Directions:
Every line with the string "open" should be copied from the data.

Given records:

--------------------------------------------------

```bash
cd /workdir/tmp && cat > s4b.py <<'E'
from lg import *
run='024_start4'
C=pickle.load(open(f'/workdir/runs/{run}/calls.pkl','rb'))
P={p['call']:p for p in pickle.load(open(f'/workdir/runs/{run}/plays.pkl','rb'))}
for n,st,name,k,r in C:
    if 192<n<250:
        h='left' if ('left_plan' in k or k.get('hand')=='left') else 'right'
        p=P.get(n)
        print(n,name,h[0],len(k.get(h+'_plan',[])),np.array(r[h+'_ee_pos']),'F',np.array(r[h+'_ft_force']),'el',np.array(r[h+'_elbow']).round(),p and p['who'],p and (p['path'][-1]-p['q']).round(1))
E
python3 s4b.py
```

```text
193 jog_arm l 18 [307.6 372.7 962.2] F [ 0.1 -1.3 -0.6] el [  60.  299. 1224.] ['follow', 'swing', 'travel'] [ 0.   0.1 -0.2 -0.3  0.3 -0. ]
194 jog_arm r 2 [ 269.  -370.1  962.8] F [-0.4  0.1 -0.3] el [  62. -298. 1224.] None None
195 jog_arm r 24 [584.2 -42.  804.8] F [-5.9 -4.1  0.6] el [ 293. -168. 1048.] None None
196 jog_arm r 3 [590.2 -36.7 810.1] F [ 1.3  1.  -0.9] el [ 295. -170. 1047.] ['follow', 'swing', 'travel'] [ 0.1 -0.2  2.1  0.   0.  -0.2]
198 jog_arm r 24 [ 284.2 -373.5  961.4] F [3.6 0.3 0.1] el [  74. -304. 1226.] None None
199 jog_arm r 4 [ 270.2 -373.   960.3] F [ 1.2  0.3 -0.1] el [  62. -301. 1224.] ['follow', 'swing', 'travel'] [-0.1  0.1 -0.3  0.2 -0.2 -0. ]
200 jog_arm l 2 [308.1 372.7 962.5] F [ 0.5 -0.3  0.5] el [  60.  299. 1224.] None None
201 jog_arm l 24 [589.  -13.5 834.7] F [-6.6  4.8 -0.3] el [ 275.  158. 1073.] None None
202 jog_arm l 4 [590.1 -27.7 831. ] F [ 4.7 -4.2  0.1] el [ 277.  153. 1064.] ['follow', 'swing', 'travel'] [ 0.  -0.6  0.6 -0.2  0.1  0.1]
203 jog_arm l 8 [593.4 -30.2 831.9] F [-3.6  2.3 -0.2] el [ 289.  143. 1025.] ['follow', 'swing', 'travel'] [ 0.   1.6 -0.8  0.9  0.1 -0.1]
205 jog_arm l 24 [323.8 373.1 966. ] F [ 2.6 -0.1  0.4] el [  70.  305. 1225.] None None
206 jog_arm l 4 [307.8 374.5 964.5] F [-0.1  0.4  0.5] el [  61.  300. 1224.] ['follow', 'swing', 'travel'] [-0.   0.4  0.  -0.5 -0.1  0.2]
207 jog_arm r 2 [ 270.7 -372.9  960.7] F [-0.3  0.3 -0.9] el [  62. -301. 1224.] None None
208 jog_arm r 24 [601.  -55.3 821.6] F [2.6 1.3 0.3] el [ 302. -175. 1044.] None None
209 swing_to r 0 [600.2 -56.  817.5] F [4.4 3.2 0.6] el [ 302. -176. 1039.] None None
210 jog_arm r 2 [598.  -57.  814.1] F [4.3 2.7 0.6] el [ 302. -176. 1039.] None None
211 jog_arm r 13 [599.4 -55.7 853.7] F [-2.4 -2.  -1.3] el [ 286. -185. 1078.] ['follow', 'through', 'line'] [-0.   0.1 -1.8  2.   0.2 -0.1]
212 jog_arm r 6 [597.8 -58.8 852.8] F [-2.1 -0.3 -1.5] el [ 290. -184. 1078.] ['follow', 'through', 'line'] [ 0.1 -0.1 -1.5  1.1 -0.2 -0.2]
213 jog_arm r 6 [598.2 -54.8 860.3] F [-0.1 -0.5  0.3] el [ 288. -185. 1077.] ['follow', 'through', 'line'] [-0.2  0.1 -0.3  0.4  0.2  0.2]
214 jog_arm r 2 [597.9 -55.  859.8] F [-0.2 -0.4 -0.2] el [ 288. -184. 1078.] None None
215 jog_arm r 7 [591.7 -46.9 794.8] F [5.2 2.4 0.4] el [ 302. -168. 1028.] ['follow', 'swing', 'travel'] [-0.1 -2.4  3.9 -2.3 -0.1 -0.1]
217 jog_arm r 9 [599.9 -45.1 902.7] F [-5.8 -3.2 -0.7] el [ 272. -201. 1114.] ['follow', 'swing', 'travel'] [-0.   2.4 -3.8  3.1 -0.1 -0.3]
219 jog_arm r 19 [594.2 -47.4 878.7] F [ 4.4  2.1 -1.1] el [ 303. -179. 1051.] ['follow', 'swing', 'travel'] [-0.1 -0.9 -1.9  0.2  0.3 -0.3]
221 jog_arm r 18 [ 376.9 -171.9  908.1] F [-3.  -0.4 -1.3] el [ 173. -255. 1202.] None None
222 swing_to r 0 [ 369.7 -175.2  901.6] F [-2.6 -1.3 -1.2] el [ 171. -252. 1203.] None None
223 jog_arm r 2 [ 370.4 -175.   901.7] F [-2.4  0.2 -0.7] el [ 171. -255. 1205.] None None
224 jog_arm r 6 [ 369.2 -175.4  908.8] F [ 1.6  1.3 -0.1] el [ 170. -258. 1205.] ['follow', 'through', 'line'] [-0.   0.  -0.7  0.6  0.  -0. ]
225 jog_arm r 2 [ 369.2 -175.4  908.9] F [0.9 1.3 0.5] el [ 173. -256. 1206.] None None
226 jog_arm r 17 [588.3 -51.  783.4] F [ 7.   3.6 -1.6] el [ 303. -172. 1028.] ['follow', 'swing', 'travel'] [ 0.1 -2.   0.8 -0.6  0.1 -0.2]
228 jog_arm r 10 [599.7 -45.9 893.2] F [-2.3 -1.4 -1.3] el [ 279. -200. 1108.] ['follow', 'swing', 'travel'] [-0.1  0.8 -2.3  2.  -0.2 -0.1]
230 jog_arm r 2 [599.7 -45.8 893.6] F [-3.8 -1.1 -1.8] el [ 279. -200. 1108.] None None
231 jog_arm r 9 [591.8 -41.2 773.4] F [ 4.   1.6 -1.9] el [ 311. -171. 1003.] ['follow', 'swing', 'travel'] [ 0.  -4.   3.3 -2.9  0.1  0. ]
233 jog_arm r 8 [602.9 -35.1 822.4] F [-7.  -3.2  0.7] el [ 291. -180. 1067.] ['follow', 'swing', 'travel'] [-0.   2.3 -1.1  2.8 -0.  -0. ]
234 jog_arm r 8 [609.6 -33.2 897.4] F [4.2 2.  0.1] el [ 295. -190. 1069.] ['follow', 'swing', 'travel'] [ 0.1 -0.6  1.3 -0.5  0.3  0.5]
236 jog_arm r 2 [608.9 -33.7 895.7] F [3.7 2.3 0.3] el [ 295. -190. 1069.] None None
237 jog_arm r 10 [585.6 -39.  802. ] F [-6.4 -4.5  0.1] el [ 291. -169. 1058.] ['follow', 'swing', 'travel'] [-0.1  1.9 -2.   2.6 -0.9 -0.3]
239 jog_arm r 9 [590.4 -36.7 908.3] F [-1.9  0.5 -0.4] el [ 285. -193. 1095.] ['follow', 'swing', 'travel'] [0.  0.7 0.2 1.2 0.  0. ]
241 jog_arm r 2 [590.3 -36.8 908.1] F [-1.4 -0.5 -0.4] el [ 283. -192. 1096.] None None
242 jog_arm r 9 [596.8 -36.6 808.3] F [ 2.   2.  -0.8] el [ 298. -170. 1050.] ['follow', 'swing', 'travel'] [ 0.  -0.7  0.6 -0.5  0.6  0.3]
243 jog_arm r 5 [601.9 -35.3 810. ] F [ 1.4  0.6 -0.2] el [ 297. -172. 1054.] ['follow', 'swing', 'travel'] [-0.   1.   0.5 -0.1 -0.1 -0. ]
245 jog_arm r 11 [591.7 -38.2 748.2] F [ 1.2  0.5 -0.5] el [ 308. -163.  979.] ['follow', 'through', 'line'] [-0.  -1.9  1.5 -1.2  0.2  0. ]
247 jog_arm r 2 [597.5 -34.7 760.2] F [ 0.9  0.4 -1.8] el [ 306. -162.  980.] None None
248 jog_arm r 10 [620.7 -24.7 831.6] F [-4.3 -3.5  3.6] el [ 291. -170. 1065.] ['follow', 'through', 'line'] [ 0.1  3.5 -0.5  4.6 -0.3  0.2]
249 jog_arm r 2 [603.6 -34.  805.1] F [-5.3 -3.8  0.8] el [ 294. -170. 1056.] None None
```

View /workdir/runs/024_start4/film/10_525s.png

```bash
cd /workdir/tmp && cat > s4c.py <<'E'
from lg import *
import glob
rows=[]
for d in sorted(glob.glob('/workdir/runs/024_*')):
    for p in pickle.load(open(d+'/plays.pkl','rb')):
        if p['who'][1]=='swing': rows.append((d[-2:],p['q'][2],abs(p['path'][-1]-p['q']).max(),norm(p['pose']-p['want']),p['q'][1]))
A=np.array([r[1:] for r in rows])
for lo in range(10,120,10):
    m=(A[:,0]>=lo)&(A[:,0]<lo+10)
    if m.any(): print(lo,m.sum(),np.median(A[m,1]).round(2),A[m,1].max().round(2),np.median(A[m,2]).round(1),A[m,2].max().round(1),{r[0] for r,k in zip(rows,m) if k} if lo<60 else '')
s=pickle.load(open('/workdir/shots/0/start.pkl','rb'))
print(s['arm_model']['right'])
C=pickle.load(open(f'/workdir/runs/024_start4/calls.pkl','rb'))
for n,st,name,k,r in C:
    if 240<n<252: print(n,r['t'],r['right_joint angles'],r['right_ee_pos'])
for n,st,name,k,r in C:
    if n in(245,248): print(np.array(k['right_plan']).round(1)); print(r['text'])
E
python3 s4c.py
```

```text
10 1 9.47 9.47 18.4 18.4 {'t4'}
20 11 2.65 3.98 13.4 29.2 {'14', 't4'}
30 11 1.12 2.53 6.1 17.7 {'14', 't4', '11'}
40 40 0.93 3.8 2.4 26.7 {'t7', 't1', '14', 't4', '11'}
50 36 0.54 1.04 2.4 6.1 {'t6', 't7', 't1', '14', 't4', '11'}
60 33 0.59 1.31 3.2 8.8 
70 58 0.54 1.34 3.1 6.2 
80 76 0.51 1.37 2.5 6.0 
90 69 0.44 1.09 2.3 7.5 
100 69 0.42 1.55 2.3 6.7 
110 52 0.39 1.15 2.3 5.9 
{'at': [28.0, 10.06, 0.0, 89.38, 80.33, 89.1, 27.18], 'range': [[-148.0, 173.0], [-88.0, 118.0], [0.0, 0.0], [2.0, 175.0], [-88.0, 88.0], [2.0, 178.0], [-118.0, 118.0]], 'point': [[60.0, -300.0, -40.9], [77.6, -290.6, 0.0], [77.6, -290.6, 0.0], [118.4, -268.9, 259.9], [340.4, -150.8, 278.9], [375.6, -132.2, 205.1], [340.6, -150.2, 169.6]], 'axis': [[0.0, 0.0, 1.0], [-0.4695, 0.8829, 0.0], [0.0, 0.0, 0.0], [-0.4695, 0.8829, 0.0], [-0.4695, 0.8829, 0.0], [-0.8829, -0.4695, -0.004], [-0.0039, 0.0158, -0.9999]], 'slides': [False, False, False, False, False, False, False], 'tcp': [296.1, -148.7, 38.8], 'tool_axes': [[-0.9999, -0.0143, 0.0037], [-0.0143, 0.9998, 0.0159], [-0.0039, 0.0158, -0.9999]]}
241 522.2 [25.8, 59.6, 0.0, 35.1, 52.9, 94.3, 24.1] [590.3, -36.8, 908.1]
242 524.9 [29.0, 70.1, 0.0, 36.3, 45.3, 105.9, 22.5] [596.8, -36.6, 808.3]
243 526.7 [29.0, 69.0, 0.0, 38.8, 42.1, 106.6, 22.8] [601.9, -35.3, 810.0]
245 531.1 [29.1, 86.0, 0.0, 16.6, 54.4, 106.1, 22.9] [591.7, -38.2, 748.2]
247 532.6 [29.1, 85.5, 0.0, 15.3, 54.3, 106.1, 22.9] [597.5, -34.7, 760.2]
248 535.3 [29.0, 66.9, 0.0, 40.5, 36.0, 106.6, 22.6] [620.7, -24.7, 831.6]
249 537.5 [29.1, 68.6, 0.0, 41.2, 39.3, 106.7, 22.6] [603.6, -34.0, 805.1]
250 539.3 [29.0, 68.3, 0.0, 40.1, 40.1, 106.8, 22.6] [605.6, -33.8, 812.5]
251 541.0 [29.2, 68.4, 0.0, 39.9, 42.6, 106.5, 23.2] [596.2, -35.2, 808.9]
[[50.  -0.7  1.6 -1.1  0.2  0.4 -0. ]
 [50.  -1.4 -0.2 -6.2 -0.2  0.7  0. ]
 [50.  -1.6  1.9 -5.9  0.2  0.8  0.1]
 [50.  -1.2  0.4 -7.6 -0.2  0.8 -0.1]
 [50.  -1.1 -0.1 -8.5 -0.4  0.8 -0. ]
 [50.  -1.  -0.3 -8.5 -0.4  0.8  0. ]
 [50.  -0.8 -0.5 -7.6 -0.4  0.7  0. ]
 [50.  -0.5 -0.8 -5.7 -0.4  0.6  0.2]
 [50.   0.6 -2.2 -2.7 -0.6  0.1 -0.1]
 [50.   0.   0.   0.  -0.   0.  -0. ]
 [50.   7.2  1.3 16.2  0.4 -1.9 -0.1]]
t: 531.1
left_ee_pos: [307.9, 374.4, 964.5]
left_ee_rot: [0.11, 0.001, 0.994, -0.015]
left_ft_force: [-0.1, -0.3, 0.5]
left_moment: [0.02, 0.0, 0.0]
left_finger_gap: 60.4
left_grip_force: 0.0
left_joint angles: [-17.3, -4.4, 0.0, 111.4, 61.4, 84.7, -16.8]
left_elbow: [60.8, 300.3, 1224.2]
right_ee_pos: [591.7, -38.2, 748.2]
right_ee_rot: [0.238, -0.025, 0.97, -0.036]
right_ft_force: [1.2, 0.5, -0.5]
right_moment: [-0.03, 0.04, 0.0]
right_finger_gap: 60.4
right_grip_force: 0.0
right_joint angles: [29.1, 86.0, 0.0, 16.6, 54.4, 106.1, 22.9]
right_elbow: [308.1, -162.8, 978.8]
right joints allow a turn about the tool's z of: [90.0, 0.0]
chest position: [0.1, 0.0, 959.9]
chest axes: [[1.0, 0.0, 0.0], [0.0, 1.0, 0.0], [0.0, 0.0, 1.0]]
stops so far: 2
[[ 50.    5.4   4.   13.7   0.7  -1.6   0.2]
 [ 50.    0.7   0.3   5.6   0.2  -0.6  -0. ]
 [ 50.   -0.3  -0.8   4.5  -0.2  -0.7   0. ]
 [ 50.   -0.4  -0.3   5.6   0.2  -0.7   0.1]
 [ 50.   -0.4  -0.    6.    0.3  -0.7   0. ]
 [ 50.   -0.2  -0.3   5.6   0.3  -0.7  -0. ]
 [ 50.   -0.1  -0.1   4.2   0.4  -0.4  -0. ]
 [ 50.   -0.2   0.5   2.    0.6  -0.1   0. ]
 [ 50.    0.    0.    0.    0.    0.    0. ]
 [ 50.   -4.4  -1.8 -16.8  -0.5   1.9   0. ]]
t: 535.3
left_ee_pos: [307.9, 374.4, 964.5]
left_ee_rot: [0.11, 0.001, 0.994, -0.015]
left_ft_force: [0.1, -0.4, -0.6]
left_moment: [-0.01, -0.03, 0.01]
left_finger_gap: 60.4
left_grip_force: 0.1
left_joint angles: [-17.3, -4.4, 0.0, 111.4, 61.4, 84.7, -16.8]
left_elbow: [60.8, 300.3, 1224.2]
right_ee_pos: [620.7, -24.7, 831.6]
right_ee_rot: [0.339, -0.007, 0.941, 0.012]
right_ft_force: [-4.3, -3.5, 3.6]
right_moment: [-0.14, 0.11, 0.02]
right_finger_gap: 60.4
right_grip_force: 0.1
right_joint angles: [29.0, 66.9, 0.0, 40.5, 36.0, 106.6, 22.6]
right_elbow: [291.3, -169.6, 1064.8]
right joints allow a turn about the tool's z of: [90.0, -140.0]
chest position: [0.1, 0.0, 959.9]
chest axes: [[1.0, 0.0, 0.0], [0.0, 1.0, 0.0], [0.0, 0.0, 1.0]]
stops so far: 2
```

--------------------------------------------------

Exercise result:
C=pickle.load(open(f'/workdir/runs/{run}/calls.pkl','rb'))
P={p['call']:p for p in pickle.load(open(f'/workdir/runs/{run}/plays.pkl','rb'))}
    for p in pickle.load(open(d+'/plays.pkl','rb')):
s=pickle.load(open('/workdir/shots/0/start.pkl','rb'))
C=pickle.load(open(f'/workdir/runs/024_start4/calls.pkl','rb'))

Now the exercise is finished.